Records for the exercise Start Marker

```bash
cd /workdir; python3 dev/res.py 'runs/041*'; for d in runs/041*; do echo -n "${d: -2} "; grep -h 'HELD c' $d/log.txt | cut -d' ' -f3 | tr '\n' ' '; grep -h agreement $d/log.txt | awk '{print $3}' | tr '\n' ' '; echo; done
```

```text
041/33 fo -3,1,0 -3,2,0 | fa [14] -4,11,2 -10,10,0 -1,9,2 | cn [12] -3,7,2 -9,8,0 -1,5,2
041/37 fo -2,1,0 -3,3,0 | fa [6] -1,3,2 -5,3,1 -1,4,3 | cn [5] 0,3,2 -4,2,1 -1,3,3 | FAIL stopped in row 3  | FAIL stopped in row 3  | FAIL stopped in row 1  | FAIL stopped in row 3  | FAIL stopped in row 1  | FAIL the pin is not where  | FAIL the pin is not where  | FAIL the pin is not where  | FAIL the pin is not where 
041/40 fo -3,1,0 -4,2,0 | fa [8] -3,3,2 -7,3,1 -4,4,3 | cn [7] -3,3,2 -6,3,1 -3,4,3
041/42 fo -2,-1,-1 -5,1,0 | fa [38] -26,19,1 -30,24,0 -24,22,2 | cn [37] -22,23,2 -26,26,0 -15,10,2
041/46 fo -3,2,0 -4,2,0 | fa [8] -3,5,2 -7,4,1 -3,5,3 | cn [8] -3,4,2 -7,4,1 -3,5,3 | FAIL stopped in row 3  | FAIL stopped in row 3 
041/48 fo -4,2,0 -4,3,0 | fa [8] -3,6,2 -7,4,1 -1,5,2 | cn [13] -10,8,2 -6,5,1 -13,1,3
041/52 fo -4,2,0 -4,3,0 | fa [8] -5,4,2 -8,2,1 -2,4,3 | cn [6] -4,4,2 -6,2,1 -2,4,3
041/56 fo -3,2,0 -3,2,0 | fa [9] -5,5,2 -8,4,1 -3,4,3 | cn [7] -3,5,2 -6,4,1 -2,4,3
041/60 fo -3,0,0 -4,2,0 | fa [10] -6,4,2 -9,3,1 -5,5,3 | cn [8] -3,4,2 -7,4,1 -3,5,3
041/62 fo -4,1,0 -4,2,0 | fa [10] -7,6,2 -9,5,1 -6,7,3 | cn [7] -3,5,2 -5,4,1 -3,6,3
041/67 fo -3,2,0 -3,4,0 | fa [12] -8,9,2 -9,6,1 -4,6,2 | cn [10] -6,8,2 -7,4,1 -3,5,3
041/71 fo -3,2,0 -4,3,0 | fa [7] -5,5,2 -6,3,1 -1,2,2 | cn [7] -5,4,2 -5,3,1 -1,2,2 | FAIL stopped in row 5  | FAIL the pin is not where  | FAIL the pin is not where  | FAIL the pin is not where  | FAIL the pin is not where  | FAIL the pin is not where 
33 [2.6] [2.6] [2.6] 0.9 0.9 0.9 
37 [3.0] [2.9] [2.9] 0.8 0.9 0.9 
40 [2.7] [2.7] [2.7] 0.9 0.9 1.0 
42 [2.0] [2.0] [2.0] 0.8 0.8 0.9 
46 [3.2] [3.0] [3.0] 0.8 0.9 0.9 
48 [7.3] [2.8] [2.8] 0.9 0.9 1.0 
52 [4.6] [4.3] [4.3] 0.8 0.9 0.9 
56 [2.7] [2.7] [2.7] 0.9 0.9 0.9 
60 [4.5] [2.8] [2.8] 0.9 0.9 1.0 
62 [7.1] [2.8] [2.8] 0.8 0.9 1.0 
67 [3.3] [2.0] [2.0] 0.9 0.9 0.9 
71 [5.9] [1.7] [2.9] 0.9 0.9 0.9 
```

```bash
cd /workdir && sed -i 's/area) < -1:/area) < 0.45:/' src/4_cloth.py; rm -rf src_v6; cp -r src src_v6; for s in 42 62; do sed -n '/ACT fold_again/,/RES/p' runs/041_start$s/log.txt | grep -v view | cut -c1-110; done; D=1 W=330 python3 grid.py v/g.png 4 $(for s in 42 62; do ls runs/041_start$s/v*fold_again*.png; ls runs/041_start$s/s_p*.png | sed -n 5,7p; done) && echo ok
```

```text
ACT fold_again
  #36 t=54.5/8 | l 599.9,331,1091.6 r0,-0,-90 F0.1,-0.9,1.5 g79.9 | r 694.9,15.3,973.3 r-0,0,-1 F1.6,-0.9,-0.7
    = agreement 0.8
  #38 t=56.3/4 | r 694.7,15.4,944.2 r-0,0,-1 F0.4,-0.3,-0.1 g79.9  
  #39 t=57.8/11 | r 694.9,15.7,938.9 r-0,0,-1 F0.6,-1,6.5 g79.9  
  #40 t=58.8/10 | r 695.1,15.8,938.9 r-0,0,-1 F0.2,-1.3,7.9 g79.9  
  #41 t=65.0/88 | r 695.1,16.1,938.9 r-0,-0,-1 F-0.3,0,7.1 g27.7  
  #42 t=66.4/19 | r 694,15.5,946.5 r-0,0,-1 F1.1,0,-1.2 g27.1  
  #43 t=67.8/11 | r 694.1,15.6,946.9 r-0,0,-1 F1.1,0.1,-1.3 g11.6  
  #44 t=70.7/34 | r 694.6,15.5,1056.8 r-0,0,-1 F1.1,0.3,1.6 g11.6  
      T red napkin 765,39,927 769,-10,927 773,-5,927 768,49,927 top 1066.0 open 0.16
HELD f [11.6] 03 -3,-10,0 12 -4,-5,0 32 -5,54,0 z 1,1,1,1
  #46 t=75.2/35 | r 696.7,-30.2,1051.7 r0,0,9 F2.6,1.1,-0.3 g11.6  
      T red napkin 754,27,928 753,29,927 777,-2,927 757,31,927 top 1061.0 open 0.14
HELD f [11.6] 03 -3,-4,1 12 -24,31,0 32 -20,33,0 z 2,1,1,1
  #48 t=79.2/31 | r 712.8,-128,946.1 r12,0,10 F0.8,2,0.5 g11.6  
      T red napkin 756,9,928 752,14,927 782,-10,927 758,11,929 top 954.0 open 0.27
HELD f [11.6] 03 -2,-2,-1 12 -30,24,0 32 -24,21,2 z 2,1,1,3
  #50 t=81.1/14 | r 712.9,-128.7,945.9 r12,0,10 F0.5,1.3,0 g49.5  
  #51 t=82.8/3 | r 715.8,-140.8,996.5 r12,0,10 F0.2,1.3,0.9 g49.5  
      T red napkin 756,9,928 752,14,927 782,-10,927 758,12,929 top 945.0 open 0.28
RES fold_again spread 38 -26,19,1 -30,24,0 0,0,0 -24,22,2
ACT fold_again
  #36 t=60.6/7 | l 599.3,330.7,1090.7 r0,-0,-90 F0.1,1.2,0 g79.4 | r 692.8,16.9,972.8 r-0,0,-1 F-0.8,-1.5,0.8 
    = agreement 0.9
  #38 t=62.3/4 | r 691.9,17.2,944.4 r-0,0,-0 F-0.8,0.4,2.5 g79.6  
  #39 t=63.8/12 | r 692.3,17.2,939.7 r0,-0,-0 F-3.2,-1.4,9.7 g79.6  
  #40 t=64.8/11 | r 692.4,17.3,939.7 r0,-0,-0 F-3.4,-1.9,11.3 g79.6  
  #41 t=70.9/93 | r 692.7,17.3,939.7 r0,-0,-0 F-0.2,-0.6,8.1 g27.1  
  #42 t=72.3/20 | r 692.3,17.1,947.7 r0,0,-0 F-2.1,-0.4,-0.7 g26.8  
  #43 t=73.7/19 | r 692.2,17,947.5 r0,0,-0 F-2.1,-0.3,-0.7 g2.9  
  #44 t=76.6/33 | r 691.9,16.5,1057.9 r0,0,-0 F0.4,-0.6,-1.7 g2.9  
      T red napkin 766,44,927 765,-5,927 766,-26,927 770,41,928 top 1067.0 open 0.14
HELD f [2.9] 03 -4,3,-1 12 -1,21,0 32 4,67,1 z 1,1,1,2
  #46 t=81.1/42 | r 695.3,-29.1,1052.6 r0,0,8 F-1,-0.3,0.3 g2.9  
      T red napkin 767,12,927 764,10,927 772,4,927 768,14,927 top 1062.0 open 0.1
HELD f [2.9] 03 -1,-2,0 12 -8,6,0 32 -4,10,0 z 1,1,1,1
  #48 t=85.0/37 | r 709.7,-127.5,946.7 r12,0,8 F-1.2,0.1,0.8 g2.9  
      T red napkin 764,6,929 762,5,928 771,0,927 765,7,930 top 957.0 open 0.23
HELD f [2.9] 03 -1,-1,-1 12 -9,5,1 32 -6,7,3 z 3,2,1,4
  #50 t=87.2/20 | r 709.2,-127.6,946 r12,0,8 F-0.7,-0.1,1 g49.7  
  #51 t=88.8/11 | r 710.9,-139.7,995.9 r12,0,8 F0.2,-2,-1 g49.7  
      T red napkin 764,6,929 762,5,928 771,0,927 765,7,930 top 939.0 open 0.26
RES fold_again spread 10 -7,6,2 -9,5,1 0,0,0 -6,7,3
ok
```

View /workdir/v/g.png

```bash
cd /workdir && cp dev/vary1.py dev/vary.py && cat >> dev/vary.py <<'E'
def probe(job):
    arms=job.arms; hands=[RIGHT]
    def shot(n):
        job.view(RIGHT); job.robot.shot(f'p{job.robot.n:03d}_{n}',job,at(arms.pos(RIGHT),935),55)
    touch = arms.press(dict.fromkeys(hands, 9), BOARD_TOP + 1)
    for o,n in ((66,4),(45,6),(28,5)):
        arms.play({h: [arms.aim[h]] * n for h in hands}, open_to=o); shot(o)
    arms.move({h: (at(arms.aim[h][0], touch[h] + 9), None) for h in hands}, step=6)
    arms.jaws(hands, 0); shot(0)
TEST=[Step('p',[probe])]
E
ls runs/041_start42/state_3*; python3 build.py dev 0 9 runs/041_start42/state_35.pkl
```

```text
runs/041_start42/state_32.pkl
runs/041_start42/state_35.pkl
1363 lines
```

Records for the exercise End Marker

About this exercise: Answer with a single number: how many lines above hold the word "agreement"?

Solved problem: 3